Distributed spectrum sensing for cognitive radio networks by exploiting sparsity

Juan Andrés Bazerque, Georgios B. Giannakis

Research output: Contribution to journalArticlepeer-review

392 Scopus citations

Abstract

A cooperative approach to the sensing task of wireless cognitive radio (CR) networks is introduced based on a basis expansion model of the power spectral density (PSD) map in space and frequency. Joint estimation of the model parameters enables identification of the (un)used frequency bands at arbitrary locations, and thus facilitates spatial frequency reuse. The novel scheme capitalizes on two forms of sparsity: the first one introduced by the narrow-band nature of transmit-PSDs relative to the broad swaths of usable spectrum; and the second one emerging from sparsely located active radios in the operational space.
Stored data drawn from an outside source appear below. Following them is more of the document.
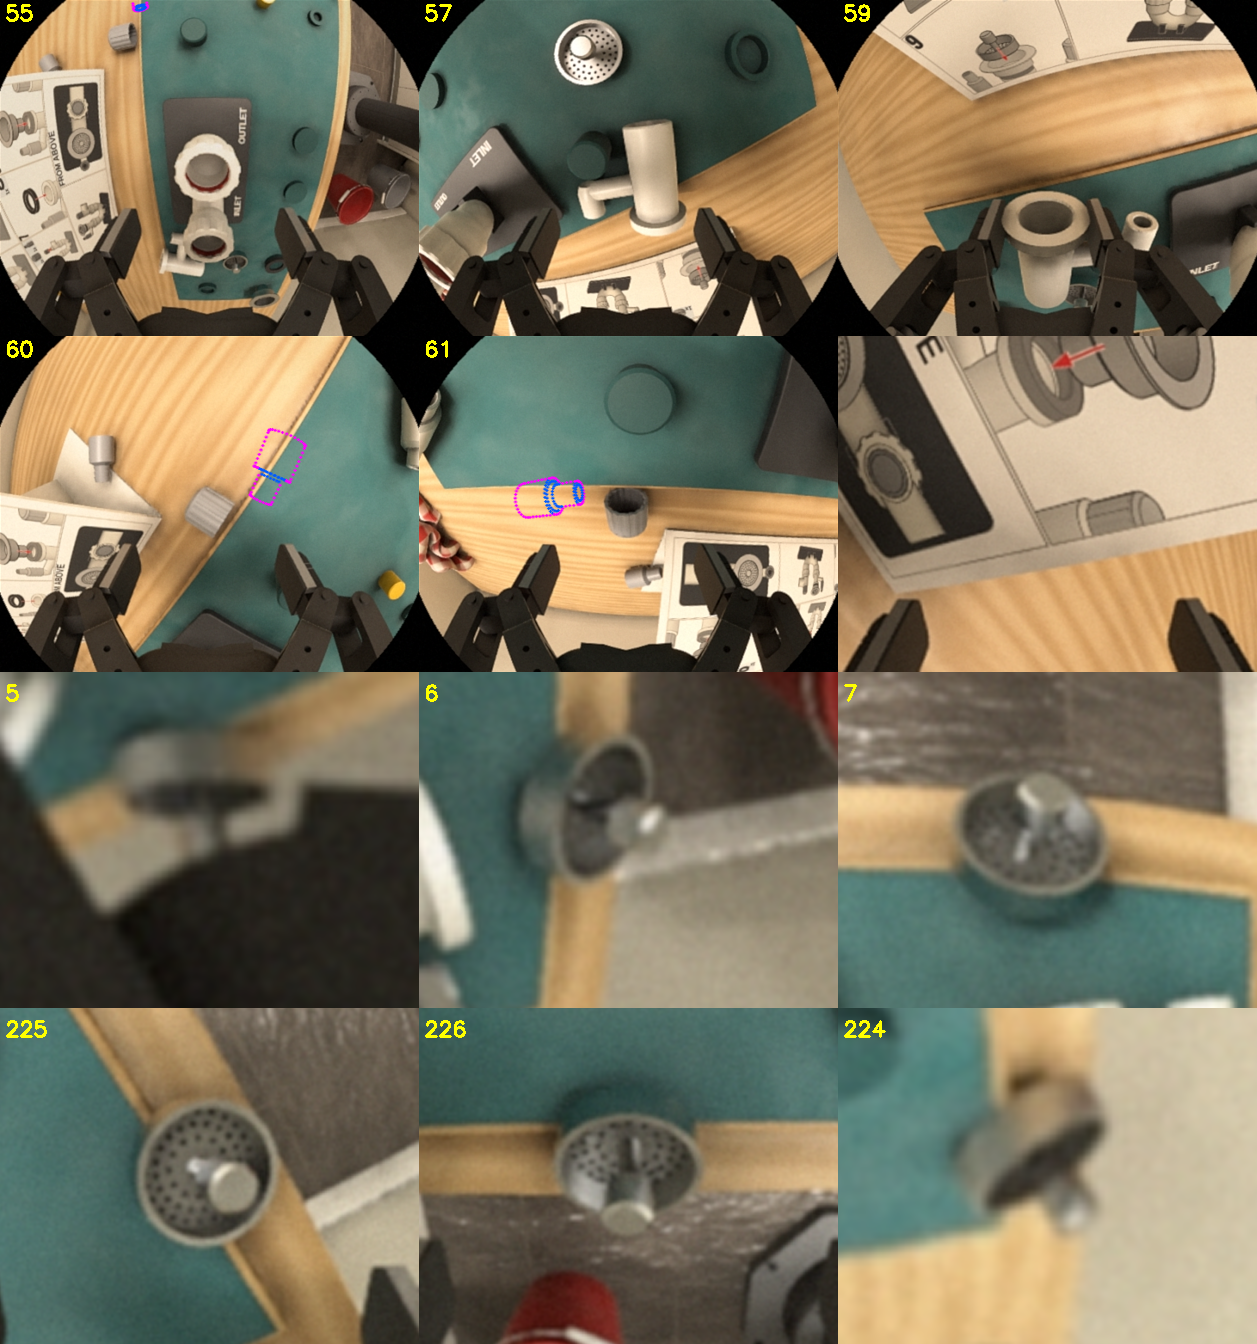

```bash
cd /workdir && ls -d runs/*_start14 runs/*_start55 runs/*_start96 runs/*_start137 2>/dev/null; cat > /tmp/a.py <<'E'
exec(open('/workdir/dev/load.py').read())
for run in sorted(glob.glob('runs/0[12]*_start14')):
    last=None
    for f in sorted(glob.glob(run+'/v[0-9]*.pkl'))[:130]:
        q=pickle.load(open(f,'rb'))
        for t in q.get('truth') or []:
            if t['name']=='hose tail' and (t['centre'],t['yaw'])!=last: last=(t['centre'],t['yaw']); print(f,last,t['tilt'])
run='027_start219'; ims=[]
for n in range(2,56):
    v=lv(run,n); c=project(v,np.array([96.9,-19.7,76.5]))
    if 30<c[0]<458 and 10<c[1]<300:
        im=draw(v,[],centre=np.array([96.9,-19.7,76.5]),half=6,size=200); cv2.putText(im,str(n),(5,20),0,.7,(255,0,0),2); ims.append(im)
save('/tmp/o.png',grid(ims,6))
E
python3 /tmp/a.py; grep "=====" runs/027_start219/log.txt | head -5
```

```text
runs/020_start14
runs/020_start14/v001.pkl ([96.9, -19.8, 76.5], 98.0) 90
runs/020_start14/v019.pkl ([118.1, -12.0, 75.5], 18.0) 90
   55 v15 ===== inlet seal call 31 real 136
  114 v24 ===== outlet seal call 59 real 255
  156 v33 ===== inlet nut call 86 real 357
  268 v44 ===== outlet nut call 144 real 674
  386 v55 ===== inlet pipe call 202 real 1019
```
An estimator of the model coefficients is developed based on the Lasso algorithm to exploit these forms of sparsity and reveal the unknown positions of transmitting CRs. The resultant scheme can be implemented via distributed online iterations, which solve quadratic programs locally (one per radio), and are adaptive to changes in the system. Simulations corroborate that exploiting sparsity in CR sensing reduces spatial and frequency spectrum leakage by 15 dB relative to least-squares (LS) alternatives.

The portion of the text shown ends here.